Tive o privilégio de trabalhar diariamente com o Prof. Marcus Pembrey em 1990 e 1991: uma pessoa de inteligência arguta, fascinada pela genética, continuamente interessada em conceitos e teorias que explicassem as aparentes exceções; simpática, acolhedora e determinada em facilitar o treino em genética, médica ou laboratorial, a quem para isso estivesse preparada e motivada mas dando atenção especial a Portugal.
Texto: Jorge M. Saraiva
1996
Amândio Tavares
Amândio Gomes Sampaio Tavares licenciou-se em Medicina em 1952, no Porto, onde nasceu. Lembrava que durante os seus estudos teve apenas duas aulas sobre genética, uma sobre grupos sanguíneos e outra sobre cromossomas e hereditariedade mendeliana. Tornou-se assistente de patologia e começou a trabalhar precisamente com grupos sanguíneos. Como gostava de recordar, foi logo em 1952 que, a pedido do bispo de Viseu, fez o primeiro teste de exclusão de paternidade baseado no Rh e ABO. No ano seguinte, estudou a cromatina de Barr em teratomas – “o sexo do cancro” (Lancet, 1955). Estes estudos levam-no a ser convidado para uma reunião sobre cromatina sexual, em Londres (1957), onde conhece Polani e Anders, com quem viria a estabelecer importantes colaborações.
Em 1958, defende a sua tese de doutoramento na patologia da glândula mamária masculina. No mesmo ano, inicia culturas celulares e, em 1959, realiza o primeiro cariótipo humano a partir de sangue periférico, que o conduziriam ao estabelecimento da prática da genética clínica e do aconselhamento genético em Portugal.

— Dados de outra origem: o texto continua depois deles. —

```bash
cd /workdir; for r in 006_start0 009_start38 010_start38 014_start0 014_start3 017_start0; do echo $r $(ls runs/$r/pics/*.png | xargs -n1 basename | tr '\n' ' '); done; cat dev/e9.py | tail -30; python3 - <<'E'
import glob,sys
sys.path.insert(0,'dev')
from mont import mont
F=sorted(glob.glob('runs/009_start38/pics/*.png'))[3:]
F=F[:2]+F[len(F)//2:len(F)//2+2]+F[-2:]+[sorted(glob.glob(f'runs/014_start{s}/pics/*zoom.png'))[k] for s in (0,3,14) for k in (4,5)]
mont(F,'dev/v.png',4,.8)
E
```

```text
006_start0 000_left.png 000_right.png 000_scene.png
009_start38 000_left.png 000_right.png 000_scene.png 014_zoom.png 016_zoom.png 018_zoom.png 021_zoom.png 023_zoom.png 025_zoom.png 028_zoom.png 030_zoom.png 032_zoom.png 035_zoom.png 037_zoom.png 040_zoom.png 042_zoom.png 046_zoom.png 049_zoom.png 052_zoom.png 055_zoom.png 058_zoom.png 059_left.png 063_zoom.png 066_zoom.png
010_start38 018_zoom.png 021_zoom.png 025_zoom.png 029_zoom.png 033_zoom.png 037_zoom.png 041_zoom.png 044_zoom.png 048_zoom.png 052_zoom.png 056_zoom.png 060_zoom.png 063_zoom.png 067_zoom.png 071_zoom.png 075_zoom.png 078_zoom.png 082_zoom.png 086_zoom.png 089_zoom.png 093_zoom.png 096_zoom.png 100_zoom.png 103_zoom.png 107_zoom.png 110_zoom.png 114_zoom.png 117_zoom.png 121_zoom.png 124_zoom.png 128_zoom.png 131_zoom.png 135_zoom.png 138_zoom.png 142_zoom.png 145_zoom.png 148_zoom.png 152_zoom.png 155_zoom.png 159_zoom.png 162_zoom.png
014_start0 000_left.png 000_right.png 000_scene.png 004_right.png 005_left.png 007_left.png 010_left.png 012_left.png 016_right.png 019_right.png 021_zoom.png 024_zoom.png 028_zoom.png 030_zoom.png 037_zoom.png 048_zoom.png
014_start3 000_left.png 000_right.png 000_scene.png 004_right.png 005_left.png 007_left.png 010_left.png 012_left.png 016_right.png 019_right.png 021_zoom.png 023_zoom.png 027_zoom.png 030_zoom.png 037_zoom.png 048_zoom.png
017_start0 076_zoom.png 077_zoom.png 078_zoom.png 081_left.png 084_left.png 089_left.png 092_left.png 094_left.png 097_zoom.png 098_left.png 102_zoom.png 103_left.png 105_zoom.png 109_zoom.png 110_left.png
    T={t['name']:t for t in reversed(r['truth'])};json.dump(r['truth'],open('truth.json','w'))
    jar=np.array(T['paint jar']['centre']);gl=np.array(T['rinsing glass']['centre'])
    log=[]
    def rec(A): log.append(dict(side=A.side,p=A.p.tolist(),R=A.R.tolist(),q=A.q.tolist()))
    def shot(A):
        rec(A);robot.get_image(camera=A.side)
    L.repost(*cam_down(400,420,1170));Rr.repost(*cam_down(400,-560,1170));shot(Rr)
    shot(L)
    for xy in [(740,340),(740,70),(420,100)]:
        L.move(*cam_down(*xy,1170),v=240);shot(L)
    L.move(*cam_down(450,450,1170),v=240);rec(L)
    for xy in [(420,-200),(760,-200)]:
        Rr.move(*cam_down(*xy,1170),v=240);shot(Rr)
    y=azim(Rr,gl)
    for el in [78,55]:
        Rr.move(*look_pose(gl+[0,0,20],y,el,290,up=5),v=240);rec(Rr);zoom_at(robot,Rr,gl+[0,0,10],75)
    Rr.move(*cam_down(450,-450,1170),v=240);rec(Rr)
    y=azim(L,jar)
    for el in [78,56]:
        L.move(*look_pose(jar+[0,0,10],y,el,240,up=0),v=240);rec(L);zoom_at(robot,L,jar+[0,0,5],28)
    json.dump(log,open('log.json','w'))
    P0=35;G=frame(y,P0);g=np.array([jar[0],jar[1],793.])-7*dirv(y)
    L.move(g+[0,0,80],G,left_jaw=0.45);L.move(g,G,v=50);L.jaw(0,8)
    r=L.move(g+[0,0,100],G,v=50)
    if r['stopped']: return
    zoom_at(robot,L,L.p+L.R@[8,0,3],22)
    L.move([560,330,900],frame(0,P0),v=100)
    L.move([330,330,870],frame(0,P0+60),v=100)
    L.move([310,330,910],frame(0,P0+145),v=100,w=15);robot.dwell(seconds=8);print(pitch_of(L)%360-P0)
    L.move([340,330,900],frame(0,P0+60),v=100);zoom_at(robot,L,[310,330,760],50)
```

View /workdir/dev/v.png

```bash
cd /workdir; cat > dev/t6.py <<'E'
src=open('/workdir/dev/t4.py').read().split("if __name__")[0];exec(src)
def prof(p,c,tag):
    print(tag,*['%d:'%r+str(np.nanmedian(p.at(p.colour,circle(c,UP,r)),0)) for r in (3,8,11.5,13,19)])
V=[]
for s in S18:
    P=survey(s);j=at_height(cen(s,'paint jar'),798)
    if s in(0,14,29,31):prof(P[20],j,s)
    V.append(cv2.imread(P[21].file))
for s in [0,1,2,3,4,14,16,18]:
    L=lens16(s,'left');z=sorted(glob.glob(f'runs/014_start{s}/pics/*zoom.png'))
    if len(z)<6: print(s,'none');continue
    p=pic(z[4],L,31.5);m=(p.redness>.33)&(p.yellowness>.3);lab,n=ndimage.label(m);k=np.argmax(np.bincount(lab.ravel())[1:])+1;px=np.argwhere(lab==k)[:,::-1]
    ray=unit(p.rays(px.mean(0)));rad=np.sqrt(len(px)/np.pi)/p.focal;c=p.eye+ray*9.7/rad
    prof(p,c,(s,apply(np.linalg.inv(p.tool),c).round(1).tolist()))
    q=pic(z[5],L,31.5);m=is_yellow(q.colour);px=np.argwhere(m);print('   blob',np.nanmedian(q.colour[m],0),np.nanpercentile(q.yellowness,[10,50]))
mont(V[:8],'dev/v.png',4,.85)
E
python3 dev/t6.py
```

Os seus muitos interesses científicos incluiriam ainda, entre outros, a genética das populações humanas e a evolução, a genética matemática e estatística, a informática médica (o seu Wang 2200 foi “o primeiro computador com ecrã” no Porto), o planeamento familiar, a genética da reprodução, a biologia social e a bioética.
Amândio S. Tavares cria, em 1977, a primeira disciplina de Genética Médica, na Fac. Medicina do Porto (e já antes, em 1970, como parte da Patologia Geral). Foi membro da Academia de Ciências de Lisboa e da World Academy of Art and Science. Foi o primeiro sócio honorário da SPGH (em 1996).
Recebe e orienta ou influencia, entre tantos outros, os pediatras que viriam a iniciar os primeiros serviços de genética médica em Lisboa e Porto, embora ele próprio nunca tenha chegado a ver reconhecido o serviço do seu hospital (a consulta externa do HSJ seria oficializada apenas em 1985). Amândio Tavares foi de facto o pai fundador da Genética Médica/Clínica em Portugal. Mas, como dizia, com a sua notória modéstia, “O que vale é que, como de costume, eu sou o primeiro a rir-se de mim mesmo: nunca me levei muito a sério…”.